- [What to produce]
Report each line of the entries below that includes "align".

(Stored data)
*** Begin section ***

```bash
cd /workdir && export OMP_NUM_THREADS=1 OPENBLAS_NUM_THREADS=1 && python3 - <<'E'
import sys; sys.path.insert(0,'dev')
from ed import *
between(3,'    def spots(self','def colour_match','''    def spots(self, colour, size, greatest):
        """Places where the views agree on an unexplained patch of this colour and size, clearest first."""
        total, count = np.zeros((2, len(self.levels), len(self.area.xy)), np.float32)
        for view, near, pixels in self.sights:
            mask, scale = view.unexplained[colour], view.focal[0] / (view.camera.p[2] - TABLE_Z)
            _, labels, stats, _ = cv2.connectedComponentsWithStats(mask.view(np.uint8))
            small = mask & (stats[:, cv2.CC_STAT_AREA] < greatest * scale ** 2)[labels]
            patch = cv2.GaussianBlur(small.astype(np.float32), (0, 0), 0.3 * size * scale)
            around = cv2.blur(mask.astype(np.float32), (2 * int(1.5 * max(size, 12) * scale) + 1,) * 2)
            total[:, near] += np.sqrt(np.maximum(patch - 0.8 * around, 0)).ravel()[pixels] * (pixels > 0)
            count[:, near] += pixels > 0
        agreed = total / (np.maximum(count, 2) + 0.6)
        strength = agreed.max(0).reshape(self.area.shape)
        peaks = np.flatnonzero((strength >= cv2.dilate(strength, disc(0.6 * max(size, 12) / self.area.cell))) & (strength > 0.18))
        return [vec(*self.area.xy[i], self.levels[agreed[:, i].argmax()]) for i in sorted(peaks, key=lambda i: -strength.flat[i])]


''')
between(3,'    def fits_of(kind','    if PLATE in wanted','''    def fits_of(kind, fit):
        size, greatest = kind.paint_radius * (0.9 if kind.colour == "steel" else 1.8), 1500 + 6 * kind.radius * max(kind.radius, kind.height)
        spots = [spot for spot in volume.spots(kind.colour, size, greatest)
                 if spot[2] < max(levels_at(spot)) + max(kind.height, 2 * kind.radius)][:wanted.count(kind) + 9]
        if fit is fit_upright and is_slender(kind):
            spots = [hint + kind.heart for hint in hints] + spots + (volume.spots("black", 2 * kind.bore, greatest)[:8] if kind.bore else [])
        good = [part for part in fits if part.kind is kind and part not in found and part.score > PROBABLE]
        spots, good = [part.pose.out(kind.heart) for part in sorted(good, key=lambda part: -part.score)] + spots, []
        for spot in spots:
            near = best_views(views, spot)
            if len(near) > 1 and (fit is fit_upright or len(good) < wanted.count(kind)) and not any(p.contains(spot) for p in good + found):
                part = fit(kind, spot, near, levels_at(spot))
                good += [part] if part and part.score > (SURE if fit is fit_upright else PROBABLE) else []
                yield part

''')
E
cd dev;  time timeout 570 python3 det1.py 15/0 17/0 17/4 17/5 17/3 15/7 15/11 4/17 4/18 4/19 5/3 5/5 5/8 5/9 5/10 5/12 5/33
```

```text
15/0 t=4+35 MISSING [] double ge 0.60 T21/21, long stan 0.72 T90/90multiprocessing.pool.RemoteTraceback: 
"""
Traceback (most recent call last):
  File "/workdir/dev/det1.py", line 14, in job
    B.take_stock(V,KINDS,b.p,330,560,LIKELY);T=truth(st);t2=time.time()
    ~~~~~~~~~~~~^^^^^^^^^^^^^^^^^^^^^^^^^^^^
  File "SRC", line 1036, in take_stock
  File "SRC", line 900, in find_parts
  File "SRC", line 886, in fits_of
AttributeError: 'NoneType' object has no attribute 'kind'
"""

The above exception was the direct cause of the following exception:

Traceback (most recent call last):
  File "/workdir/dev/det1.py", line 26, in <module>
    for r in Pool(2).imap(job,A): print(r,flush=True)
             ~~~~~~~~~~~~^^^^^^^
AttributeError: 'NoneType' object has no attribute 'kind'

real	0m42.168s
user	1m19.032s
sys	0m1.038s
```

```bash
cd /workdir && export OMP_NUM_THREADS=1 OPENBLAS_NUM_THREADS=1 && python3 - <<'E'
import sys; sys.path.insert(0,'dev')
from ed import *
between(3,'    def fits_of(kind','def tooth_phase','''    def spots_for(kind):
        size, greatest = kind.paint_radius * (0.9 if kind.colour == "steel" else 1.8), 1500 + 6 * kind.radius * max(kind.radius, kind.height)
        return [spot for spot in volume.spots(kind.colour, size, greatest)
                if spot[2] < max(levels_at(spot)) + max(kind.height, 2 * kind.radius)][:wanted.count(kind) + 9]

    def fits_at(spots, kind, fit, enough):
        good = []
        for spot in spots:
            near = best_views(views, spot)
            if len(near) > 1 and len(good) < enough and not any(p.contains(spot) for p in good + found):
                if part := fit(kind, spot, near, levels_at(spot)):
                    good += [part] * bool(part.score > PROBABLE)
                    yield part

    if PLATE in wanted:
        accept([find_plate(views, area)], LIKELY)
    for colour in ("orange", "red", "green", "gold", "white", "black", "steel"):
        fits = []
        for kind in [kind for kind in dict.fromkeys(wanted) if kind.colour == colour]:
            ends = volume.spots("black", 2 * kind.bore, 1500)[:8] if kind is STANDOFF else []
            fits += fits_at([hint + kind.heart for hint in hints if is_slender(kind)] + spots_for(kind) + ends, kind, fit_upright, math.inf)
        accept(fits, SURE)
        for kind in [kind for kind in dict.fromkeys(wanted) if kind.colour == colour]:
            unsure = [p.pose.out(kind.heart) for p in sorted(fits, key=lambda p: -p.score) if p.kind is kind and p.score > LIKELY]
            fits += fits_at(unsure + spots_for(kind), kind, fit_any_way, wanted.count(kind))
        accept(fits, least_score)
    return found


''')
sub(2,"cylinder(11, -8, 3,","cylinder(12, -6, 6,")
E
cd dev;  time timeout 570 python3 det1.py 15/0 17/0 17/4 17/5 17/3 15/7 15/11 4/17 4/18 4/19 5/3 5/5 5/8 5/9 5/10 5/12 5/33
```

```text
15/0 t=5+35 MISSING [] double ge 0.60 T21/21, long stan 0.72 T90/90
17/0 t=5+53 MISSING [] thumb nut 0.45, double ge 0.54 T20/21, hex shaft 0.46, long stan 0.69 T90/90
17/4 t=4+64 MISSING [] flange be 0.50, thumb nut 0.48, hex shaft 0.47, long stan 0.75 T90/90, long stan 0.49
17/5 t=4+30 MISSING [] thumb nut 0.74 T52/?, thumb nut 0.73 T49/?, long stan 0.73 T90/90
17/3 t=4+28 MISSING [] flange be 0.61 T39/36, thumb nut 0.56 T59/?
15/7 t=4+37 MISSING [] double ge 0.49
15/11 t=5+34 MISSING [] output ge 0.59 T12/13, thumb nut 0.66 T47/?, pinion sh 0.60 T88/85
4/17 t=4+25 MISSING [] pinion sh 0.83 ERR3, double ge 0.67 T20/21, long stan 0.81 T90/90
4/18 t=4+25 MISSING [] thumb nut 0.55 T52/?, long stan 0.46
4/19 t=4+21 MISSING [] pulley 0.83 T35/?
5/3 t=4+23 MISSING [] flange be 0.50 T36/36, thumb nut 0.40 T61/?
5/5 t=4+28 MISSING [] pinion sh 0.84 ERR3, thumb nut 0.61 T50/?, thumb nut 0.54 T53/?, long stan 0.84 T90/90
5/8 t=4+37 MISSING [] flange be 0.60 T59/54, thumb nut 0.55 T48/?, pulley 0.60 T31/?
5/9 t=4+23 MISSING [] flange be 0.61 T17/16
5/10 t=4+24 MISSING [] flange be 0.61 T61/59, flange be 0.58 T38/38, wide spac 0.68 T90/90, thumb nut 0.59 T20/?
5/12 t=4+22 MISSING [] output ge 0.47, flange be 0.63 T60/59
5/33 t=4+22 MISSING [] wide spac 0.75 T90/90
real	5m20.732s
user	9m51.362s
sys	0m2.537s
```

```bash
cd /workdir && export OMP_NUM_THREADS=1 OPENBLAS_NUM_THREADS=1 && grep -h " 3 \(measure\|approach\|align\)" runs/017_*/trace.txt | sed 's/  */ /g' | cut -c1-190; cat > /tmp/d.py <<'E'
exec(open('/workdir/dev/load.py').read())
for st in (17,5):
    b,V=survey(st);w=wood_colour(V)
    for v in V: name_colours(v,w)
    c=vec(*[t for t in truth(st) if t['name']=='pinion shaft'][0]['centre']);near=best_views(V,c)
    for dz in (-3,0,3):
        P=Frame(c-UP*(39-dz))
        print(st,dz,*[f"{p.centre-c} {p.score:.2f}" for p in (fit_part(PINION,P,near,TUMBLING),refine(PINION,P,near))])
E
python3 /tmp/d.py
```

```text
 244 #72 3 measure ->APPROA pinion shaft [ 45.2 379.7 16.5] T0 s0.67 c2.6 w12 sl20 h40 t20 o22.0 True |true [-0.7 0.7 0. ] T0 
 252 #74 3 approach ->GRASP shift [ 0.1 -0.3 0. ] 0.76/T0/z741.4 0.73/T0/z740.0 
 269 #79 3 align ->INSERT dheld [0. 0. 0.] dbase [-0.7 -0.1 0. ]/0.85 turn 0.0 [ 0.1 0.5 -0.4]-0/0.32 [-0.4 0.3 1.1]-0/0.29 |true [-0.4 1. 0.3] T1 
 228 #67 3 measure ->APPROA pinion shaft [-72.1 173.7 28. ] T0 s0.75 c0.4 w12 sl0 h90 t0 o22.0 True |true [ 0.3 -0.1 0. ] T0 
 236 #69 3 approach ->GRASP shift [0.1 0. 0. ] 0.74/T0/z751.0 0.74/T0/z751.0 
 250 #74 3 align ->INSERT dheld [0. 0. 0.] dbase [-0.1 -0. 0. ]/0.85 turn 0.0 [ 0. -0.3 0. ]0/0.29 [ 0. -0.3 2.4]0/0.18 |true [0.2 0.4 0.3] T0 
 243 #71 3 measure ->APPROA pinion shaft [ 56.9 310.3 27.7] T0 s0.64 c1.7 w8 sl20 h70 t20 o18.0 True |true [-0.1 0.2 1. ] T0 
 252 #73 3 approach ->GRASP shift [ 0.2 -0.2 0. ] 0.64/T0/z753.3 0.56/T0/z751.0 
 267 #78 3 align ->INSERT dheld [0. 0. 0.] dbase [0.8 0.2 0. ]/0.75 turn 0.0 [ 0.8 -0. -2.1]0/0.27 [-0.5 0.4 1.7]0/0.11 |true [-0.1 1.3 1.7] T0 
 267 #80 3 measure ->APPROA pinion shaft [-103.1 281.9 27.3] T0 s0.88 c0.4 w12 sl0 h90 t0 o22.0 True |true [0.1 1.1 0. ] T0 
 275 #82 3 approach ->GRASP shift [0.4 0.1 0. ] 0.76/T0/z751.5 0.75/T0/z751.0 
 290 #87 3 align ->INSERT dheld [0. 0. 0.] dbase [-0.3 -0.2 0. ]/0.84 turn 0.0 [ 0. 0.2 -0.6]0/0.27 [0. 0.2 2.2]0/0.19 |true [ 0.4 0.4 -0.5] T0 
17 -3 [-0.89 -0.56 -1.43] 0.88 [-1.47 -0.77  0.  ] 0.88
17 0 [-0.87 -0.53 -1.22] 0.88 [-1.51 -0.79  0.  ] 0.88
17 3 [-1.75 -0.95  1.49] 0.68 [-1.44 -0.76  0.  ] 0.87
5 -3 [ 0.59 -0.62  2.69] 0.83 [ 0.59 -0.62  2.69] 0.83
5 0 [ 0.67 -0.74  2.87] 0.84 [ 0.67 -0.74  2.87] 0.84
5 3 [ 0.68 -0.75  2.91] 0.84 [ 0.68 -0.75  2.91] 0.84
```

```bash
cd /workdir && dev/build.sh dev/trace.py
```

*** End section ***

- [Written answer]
cd /workdir && export OMP_NUM_THREADS=1 OPENBLAS_NUM_THREADS=1 && grep -h " 3 \(measure\|approach\|align\)" runs/017_*/trace.txt | sed 's/  */ /g' | cut -c1-190; cat > /tmp/d.py <<'E'
 269 #79 3 align ->INSERT dheld [0. 0. 0.] dbase [-0.7 -0.1 0. ]/0.85 turn 0.0 [ 0.1 0.5 -0.4]-0/0.32 [-0.4 0.3 1.1]-0/0.29 |true [-0.4 1. 0.3] T1 
 250 #74 3 align ->INSERT dheld [0. 0. 0.] dbase [-0.1 -0. 0. ]/0.85 turn 0.0 [ 0. -0.3 0. ]0/0.29 [ 0. -0.3 2.4]0/0.18 |true [0.2 0.4 0.3] T0 
 267 #78 3 align ->INSERT dheld [0. 0. 0.] dbase [0.8 0.2 0. ]/0.75 turn 0.0 [ 0.8 -0. -2.1]0/0.27 [-0.5 0.4 1.7]0/0.11 |true [-0.1 1.3 1.7] T0 
 290 #87 3 align ->INSERT dheld [0. 0. 0.] dbase [-0.3 -0.2 0. ]/0.84 turn 0.0 [ 0. 0.2 -0.6]0/0.27 [0. 0.2 2.2]0/0.19 |true [ 0.4 0.4 -0.5] T0 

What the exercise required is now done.